Create a Homelike Experience

Using the restroom is a necessity, but it doesn’t have to be a utilitarian experience. More than ever, employees want their workplace restroom experience to be as pleasing as their at-home experience, complete with privacy and a positive sensory experience.

According to the American Restroom Association, white noise or background music in a restroom increases the perception of privacy. Floor-to-ceiling stall partitions and doors also give the perception of privacy and help users forget, if even momentarily, that they are not alone.

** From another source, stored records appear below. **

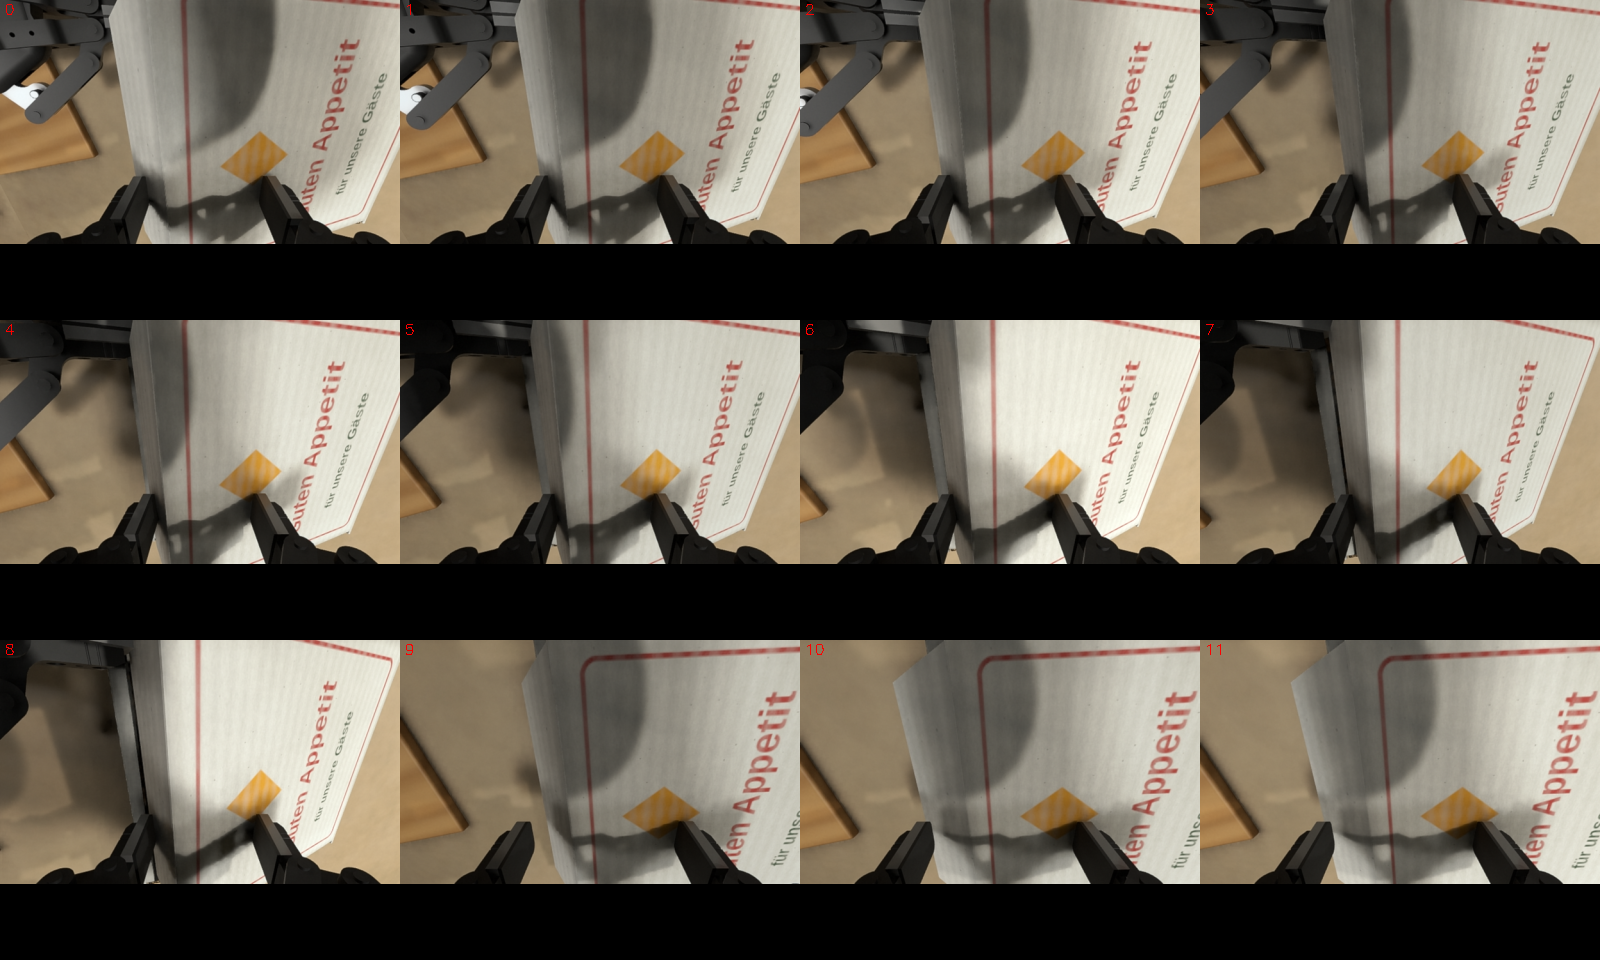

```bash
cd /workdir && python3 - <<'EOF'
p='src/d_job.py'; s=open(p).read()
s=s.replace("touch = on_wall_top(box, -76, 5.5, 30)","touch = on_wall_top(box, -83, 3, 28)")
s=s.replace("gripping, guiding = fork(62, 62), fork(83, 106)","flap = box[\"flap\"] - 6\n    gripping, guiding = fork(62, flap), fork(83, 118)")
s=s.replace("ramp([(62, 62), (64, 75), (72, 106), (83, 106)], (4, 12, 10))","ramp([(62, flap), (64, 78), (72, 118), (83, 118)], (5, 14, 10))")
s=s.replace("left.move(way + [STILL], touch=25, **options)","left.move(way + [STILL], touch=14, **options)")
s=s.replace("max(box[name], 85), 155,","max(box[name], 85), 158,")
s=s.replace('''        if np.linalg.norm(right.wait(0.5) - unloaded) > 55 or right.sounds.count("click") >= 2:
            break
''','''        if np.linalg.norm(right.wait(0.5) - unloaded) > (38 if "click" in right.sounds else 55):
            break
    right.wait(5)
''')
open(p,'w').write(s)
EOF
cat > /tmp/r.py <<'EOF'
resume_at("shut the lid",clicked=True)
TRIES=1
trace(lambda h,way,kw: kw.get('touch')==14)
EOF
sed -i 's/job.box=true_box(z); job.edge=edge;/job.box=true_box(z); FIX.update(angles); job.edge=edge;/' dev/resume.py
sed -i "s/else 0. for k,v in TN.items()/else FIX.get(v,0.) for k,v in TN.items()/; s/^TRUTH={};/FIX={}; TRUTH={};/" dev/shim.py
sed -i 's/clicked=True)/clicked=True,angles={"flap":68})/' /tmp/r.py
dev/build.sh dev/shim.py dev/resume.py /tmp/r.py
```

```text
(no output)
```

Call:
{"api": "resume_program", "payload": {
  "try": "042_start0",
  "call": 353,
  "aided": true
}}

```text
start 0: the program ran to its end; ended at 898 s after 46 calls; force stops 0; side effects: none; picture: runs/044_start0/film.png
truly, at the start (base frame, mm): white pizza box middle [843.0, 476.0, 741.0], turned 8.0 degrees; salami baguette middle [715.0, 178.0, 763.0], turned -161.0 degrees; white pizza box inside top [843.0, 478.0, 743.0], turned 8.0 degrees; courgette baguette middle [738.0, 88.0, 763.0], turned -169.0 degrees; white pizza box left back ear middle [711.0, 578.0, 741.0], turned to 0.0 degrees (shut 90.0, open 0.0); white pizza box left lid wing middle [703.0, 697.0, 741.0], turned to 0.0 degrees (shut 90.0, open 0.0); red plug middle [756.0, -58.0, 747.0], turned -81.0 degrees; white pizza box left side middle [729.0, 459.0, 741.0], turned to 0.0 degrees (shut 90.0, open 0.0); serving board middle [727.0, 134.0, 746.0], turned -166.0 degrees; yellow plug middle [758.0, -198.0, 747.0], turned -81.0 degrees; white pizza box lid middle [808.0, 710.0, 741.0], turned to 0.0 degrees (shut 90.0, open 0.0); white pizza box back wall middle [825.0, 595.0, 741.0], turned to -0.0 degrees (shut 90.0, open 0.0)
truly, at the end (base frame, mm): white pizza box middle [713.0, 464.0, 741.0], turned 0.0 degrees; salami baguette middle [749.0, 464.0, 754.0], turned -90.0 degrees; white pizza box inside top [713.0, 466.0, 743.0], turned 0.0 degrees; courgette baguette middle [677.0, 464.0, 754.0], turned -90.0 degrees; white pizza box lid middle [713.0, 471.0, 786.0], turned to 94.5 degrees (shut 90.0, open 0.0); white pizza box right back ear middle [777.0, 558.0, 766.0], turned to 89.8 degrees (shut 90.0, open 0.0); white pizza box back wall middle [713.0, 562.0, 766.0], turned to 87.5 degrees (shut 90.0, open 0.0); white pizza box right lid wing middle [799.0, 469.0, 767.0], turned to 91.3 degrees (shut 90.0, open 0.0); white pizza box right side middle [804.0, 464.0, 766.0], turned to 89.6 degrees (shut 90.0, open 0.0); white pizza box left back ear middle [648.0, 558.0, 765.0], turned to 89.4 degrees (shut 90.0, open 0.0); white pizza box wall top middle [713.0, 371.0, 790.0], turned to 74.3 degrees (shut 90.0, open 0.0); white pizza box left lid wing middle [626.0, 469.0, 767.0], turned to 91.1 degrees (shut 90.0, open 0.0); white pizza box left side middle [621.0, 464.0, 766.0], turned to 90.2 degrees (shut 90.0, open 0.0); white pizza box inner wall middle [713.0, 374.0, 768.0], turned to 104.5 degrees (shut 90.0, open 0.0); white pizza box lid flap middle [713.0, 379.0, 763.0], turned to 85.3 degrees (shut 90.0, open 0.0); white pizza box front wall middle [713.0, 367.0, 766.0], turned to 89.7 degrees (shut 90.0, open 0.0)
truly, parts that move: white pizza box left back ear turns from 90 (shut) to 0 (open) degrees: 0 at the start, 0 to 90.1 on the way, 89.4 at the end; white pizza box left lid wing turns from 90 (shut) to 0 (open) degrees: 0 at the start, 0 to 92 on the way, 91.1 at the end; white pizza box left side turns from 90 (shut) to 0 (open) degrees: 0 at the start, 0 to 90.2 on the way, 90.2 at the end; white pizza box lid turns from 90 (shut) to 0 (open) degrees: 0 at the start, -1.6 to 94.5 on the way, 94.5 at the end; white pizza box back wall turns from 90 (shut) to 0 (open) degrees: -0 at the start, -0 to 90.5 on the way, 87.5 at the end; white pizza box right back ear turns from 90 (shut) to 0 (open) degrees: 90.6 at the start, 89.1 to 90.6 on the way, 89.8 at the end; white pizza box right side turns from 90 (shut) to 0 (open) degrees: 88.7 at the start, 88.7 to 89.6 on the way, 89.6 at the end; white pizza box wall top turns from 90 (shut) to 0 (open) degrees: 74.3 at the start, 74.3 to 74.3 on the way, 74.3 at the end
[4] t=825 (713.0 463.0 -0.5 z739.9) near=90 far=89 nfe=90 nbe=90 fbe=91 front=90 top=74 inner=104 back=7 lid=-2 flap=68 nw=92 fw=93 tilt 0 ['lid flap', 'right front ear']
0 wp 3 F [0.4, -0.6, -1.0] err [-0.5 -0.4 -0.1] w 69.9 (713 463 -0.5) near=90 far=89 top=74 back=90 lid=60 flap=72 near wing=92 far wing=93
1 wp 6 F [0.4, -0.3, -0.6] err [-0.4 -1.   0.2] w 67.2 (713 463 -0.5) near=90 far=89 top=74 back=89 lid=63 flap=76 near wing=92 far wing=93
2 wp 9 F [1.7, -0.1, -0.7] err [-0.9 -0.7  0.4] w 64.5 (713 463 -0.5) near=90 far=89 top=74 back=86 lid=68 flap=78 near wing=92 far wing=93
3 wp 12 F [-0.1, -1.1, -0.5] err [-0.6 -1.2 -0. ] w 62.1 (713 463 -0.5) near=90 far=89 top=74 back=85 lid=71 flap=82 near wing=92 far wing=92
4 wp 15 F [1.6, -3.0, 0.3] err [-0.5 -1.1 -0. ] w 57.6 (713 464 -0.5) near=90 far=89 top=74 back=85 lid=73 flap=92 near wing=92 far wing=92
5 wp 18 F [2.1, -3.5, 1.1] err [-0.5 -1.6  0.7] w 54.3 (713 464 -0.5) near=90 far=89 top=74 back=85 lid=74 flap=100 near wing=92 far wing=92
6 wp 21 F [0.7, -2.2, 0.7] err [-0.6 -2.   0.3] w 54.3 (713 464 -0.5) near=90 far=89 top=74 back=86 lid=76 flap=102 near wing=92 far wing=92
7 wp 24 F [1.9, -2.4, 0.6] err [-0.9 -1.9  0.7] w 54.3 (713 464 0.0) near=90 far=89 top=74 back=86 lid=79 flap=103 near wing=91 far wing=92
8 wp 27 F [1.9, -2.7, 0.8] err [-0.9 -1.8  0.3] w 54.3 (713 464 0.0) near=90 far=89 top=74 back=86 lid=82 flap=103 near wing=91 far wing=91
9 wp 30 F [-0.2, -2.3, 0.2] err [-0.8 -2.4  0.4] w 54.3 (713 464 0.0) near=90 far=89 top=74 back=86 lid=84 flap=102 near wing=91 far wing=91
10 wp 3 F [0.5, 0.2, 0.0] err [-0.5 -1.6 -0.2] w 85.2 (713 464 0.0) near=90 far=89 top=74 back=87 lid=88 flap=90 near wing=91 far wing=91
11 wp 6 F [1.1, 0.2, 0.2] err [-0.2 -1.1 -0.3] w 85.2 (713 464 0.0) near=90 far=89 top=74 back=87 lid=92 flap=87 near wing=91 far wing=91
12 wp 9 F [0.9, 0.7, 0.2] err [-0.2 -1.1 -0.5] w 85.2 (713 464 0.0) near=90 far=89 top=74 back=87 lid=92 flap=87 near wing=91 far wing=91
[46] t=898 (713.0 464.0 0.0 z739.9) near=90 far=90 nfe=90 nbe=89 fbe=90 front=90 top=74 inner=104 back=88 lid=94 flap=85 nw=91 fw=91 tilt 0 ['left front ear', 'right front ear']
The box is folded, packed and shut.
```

In regard to tackling malodor, an easy solution is to provide a 360-degree odor control system with complementary fragrances. First, install automated motion-activated in-stall freshener dispensers to neutralize in-the-moment odors and subtly disperse an on-trend fragrance. Next, install low-splash deodorizer urinal screens to help keep urine off the restroom floor and the air smelling fresh at the same time. Finally, install a whole-room freshener dispenser to fill the entire restroom with a pleasant fragrance upon entry and exit that compliments the rest of the restroom’s odor control solutions.

Promote Sustainability

Demonstrating a commitment to sustainability affects not only how employees perceive their workplace but also their feelings about themselves. In a 2014 study, statistics portal Statista found that the majority of consumers in every age group from age 15 up strongly or completely agreed that they felt guilty when doing something that is not environmentally friendly. It follows, then, that implementing sustainable practices within the restroom enriches the experience users have.

Brown paper towels provide a visual cue that you are using a sustainable towel option, and studies show that using high-quality brown paper towels improve a user’s perception of the restroom. Coreless toilet tissue rolls, which eliminate both cardboard core waste as well as stub roll waste, are another visual cue.

Additional sustainability considerations include using automatic paper towel dispensers that control dispensing, including sheet length, to discourage users from taking more towel than is needed; and installing automated foam soap dispensers with high-quality soap to help optimize the total amount of soap users consume when washing their hands, thereby reducing waste. 

Why It Matters

The Gallup study referenced earlier found that disengaged employees cost the U.S. between $450 billion to $550 billion per year. Providing your employees with a more positive restroom experience seems like one simple and affordable way to help create the kind of workplace that will positively impact recruitment, retention and your bottom line.